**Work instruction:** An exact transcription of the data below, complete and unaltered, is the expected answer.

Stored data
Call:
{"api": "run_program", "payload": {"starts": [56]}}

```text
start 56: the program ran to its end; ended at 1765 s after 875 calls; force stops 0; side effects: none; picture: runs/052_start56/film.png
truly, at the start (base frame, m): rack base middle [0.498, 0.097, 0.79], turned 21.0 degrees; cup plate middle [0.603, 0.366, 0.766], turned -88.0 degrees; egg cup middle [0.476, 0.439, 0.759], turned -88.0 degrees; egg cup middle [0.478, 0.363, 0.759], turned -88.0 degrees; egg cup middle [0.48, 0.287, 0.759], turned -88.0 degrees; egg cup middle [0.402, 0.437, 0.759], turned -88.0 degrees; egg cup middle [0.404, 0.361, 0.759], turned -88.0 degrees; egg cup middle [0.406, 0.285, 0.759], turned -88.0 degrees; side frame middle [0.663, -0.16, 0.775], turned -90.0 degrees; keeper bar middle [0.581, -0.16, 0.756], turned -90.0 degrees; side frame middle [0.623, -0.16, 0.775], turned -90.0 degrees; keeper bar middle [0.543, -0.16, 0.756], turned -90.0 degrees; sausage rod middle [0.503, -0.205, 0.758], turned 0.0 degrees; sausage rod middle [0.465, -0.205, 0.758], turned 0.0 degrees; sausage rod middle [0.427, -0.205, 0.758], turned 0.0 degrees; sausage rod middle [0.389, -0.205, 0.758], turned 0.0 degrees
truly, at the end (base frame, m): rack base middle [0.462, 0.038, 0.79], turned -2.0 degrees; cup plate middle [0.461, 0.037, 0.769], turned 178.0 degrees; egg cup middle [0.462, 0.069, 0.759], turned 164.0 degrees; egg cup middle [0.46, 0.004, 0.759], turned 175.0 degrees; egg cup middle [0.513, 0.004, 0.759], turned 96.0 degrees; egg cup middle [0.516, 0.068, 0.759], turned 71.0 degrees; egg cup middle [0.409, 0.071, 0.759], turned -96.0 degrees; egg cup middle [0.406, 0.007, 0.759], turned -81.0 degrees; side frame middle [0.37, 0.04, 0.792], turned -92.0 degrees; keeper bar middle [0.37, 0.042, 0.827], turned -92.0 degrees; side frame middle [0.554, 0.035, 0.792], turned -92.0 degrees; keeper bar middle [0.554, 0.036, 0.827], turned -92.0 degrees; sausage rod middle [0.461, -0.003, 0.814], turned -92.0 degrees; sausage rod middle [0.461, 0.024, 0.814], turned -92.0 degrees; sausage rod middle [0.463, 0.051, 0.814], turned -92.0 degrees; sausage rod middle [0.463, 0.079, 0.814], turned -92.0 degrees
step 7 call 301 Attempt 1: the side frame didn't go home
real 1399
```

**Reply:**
Call:
{"api": "run_program", "payload": {"starts": [56]}}

```text
start 56: the program ran to its end; ended at 1765 s after 875 calls; force stops 0; side effects: none; picture: runs/052_start56/film.png
truly, at the start (base frame, m): rack base middle [0.498, 0.097, 0.79], turned 21.0 degrees; cup plate middle [0.603, 0.366, 0.766], turned -88.0 degrees; egg cup middle [0.476, 0.439, 0.759], turned -88.0 degrees; egg cup middle [0.478, 0.363, 0.759], turned -88.0 degrees; egg cup middle [0.48, 0.287, 0.759], turned -88.0 degrees; egg cup middle [0.402, 0.437, 0.759], turned -88.0 degrees; egg cup middle [0.404, 0.361, 0.759], turned -88.0 degrees; egg cup middle [0.406, 0.285, 0.759], turned -88.0 degrees; side frame middle [0.663, -0.16, 0.775], turned -90.0 degrees; keeper bar middle [0.581, -0.16, 0.756], turned -90.0 degrees; side frame middle [0.623, -0.16, 0.775], turned -90.0 degrees; keeper bar middle [0.543, -0.16, 0.756], turned -90.0 degrees; sausage rod middle [0.503, -0.205, 0.758], turned 0.0 degrees; sausage rod middle [0.465, -0.205, 0.758], turned 0.0 degrees; sausage rod middle [0.427, -0.205, 0.758], turned 0.0 degrees; sausage rod middle [0.389, -0.205, 0.758], turned 0.0 degrees
truly, at the end (base frame, m): rack base middle [0.462, 0.038, 0.79], turned -2.0 degrees; cup plate middle [0.461, 0.037, 0.769], turned 178.0 degrees; egg cup middle [0.462, 0.069, 0.759], turned 164.0 degrees; egg cup middle [0.46, 0.004, 0.759], turned 175.0 degrees; egg cup middle [0.513, 0.004, 0.759], turned 96.0 degrees; egg cup middle [0.516, 0.068, 0.759], turned 71.0 degrees; egg cup middle [0.409, 0.071, 0.759], turned -96.0 degrees; egg cup middle [0.406, 0.007, 0.759], turned -81.0 degrees; side frame middle [0.37, 0.04, 0.792], turned -92.0 degrees; keeper bar middle [0.37, 0.042, 0.827], turned -92.0 degrees; side frame middle [0.554, 0.035, 0.792], turned -92.0 degrees; keeper bar middle [0.554, 0.036, 0.827], turned -92.0 degrees; sausage rod middle [0.461, -0.003, 0.814], turned -92.0 degrees; sausage rod middle [0.461, 0.024, 0.814], turned -92.0 degrees; sausage rod middle [0.463, 0.051, 0.814], turned -92.0 degrees; sausage rod middle [0.463, 0.079, 0.814], turned -92.0 degrees
step 7 call 301 Attempt 1: the side frame didn't go home
real 1399
```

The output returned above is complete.